Jakarta -
Zarmina, suami, dan kedua anaknya sudah dua hari mencoba untuk keluar dari Afghanistan lewat Bandara Kabul. Dia dan keluarganya ingin melarikan diri menyusul pengambilalihan pemerintah yang dilakukan Taliban.
Menurut laporan Arab News dikutip Senin (23/8/2021), dua hari yang lalu dia mencoba keluar lewat Bandara Kabul, namun justru dia mengurungkan niatnya. Pasalnya, suasana Bandara Kabul justru mencekam.
Dia bercerita peluru menghujani landasan ketika tentara AS mencoba mengendalikan ribuan orang yang memadati Bandara Internasional Hamid Karzai dengan harapan dievakuasi.
SCROLL TO CONTINUE WITH CONTENT
Zarmina bercerita petugas keamanan justru malah membidik kerumunan untuk menahan kekacauan. Dia mengatakan bandara yang jadi harapan untuk melarikan diri justru berubah menjadi tempat paling kejam di Afghanistan.
"Peluru mendarat di kiri dan kanan. Mereka bahkan menggunakan gas air mata untuk membubarkan massa, tetapi tidak ada gunanya," ujar Zarmina mengisahkan ngerinya situasi Bandara Kabul.
"Anda mungkin akan terbunuh di sini, di bandara, yang merupakan tempat paling kejam di Afghanistan sekarang, daripada kemungkinan bahaya lainnya," ungkapnya.
Melihat kondisi mengerikan ini Zarmina dan suaminya memutuskan untuk pulang. Dia juga ingin memastikan keselamatan putra mereka yang berusia delapan bulan dan putri yang berusia lima tahun.
"Bayi saya menjerit, beberapa orang terluka di depan mata kami, kami berpikir untuk pergi sebelum terbunuh atau terluka," kata Zarmina.

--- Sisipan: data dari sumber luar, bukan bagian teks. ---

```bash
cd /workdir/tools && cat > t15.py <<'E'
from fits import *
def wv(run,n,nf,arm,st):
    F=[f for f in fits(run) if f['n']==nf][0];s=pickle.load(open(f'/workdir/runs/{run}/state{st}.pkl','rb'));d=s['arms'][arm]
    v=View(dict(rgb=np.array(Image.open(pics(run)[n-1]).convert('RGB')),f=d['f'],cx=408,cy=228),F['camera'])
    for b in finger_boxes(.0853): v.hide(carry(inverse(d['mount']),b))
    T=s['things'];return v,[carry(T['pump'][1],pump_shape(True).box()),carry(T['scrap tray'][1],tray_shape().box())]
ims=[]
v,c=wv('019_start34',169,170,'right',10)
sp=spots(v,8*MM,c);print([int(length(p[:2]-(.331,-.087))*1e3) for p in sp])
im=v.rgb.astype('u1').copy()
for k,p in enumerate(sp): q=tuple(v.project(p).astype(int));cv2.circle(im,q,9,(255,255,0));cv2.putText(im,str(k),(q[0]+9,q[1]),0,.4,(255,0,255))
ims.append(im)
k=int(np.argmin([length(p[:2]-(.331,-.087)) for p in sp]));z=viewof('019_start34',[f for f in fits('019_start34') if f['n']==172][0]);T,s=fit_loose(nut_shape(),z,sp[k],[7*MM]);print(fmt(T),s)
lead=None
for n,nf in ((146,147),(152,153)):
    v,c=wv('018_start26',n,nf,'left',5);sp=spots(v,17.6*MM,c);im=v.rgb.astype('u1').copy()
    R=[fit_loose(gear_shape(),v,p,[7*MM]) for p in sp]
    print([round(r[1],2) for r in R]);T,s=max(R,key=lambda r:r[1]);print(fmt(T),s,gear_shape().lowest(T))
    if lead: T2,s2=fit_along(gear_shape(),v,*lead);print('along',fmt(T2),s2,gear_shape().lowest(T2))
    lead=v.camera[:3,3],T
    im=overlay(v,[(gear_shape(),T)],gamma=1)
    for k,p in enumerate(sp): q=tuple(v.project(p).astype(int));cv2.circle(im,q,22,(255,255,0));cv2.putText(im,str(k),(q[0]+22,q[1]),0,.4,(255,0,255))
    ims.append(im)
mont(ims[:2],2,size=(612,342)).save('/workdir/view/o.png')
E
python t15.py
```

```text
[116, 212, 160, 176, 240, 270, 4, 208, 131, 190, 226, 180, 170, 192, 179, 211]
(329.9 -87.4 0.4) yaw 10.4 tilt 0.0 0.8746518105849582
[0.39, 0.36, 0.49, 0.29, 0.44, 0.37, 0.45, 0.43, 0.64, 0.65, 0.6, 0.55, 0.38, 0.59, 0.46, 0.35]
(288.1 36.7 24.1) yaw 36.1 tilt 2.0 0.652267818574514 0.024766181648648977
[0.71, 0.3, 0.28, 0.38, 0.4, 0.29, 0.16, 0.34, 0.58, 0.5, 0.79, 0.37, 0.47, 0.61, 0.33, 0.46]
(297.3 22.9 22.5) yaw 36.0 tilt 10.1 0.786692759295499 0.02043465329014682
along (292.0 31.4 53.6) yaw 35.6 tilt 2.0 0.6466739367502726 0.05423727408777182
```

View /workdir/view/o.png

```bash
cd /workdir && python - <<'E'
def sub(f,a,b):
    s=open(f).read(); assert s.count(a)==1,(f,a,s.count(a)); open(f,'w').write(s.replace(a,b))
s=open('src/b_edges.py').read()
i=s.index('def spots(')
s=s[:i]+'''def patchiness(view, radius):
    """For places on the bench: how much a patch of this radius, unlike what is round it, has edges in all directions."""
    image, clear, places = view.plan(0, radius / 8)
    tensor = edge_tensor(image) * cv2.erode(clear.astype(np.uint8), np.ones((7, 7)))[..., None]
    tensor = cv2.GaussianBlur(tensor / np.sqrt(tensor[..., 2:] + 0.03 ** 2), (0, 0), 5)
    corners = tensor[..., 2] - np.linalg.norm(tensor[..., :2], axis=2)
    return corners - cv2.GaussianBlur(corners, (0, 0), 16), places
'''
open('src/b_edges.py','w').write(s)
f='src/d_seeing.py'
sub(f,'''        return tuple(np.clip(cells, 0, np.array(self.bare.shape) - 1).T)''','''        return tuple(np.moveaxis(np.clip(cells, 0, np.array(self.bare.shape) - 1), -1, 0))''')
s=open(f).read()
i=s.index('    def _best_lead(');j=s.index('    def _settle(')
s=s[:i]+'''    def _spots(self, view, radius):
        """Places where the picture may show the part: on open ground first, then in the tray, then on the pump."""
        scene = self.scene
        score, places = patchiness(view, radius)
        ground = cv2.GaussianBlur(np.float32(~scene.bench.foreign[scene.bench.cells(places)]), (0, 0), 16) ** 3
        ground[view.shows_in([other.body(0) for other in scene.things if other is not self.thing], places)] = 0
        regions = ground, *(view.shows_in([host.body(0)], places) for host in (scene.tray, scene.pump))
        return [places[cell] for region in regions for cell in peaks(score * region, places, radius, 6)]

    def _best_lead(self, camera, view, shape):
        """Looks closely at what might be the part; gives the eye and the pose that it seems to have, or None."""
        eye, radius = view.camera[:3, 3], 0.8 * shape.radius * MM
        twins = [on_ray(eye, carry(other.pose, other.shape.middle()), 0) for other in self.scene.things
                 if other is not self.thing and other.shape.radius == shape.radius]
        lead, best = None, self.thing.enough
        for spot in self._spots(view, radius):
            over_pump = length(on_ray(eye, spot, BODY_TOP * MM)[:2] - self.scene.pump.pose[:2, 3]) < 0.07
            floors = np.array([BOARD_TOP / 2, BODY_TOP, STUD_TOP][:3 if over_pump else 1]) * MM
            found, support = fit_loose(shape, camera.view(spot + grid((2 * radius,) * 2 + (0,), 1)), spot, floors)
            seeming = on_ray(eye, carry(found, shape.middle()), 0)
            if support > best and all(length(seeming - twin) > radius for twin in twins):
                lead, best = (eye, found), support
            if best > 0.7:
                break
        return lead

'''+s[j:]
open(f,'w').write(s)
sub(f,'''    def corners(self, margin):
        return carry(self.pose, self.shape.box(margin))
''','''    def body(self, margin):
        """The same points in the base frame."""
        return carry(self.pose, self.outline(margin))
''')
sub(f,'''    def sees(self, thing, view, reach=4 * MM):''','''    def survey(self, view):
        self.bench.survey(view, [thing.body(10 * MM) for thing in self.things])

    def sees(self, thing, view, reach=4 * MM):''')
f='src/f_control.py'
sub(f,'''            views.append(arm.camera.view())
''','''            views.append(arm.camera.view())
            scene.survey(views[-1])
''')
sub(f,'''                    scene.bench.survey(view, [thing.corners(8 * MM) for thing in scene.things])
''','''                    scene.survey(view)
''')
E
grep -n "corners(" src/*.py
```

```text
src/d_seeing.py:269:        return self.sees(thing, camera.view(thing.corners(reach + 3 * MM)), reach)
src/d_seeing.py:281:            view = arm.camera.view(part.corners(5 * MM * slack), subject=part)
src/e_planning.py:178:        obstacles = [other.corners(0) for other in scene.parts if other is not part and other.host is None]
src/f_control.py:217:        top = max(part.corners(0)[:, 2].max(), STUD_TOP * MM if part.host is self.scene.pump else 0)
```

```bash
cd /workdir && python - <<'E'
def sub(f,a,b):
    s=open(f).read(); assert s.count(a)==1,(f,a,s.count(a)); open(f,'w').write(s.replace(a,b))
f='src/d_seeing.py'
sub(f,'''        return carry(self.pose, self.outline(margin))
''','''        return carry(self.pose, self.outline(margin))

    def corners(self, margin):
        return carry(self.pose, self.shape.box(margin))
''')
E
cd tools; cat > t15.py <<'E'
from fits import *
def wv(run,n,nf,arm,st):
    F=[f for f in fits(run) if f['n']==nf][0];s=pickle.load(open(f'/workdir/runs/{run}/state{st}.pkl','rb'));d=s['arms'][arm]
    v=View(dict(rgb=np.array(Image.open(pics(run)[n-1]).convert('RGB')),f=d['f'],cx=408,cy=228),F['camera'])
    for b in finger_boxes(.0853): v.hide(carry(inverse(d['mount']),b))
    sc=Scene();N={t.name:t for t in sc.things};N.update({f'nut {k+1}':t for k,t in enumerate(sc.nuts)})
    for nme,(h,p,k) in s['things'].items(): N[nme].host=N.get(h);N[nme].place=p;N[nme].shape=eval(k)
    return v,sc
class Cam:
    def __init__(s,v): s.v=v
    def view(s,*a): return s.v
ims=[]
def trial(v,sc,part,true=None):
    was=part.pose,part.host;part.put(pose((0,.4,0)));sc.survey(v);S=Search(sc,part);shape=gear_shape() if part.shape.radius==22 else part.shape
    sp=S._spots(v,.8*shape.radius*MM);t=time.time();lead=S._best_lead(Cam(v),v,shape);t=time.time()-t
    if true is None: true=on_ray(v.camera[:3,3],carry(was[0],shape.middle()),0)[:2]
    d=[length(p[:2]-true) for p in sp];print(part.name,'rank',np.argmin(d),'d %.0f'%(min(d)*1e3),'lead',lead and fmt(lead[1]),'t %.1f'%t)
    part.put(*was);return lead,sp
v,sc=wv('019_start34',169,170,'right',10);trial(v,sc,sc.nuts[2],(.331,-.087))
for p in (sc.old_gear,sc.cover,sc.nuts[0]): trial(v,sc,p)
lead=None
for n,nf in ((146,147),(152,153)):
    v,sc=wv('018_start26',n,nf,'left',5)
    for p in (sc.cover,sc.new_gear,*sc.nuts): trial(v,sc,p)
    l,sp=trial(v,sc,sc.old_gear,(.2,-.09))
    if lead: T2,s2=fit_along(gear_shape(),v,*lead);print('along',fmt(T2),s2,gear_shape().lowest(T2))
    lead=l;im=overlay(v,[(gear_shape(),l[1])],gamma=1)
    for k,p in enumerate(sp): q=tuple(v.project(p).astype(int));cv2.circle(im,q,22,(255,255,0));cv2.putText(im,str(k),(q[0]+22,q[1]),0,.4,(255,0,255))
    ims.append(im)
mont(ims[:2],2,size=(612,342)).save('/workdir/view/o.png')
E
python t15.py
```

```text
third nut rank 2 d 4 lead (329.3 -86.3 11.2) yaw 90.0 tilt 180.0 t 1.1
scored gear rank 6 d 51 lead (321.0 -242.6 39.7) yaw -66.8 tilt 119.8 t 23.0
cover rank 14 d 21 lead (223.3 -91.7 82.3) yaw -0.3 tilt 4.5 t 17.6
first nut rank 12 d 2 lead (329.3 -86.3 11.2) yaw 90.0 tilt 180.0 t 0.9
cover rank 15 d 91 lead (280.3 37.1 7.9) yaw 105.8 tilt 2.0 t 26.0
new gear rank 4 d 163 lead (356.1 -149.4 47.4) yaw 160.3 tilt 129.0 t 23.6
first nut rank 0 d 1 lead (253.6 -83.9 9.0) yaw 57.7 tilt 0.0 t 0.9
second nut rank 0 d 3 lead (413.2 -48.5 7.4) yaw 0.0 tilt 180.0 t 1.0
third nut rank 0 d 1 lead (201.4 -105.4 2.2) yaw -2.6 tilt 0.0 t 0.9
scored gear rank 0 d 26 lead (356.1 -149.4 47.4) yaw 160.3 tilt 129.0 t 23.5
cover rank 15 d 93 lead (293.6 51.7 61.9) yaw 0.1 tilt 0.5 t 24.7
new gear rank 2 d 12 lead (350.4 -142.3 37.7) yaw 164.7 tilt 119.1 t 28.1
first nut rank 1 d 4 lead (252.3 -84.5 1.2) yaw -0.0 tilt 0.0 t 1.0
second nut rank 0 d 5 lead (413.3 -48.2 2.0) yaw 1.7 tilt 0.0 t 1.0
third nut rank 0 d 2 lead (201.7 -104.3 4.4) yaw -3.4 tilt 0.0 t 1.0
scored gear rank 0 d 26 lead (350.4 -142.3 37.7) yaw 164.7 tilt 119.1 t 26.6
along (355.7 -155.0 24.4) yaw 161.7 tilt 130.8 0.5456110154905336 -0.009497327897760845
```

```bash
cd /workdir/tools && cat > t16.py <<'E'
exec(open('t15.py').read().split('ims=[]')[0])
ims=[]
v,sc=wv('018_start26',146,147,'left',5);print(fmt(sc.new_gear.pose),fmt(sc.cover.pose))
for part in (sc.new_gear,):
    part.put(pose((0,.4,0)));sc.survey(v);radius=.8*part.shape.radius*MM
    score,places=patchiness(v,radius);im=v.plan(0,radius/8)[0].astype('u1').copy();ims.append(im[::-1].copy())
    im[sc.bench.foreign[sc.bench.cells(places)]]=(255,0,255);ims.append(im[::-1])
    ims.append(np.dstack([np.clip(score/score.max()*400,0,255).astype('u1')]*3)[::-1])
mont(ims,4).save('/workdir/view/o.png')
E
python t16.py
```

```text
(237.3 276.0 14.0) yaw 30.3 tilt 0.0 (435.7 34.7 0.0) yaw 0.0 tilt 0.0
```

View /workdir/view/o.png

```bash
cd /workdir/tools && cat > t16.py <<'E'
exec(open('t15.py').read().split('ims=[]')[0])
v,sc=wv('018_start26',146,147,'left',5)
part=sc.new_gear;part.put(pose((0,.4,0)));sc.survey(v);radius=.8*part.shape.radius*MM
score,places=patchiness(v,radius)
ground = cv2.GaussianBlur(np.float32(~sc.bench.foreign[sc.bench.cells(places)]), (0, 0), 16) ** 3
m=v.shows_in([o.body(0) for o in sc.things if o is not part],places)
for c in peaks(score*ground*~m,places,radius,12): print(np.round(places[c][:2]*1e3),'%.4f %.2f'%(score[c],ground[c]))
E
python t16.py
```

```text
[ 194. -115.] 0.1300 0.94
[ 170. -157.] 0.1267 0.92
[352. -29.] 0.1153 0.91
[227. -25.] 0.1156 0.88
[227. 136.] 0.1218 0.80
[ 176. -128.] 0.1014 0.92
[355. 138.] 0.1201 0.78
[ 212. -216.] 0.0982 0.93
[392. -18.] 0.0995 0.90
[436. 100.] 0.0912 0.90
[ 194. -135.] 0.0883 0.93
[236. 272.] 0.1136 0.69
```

Berlanjut ke halaman berikutnya.
Bahkan ketika mereka menunggu taksi untuk membawa mereka pulang, tersiar kabar tentang tujuh orang tewas dalam penembakan di dalam bandara. Menjadikan jumlah korban tewas menjadi 22 orang sejak 15 Agustus. Sementara itu dari pernyataan resmi dan laporan media, setidaknya 28.000 orang telah dievakuasi sejauh ini.
Demi alasan keamanan, Zarmina menolak menyebutkan negara mana yang rencananya didatangi keluarganya. Namun, sebagai karyawan organisasi Barat, dia memenuhi syarat untuk dievakuasi.
Ketakutan meningkat setelah Taliban mengambil kekuasaan, para warga Afghanistan yang bekerja untuk negara-negara koalisi yang dipimpin AS khawatir akan keselamatannya. Meskipun, Taliban berulang kali berjanji tidak akan membalas dendam dan akan memberikan amnesti.
Pada hari Minggu, AS dan sekutunya mengirim pasukan baru ke bandara Kabul untuk mengevakuasi warga, diplomat, dan ribuan warga Afghanistan yang telah bekerja untuk mereka sejak akhir 2001.
Zarmina mengatakan kondisi orang-orang di bandara sangat menderita, kepanasan, dan kekurangan air, bahkan makanan. Menurutnya, bandara sama saja seperti neraka kecil.
"Ini seperti neraka kecil. Saya akan menggambarkannya seperti bunuh diri," kata Zarmina.
Shabia Mantoo, juru bicara Komisaris Tinggi PBB untuk Pengungsi, menyambut baik evakuasi warga Afghanistan melalui program bilateral. Dia menekankan tanggapan atas nama kemanusiaan internasional yang mendesak dan lebih luas harus dilakukan.
"Sebagian besar warga Afghanistan tidak dapat meninggalkan negara itu melalui saluran reguler. Sampai hari ini, mereka yang mungkin dalam bahaya tidak memiliki jalan keluar yang jelas," kata Shabia.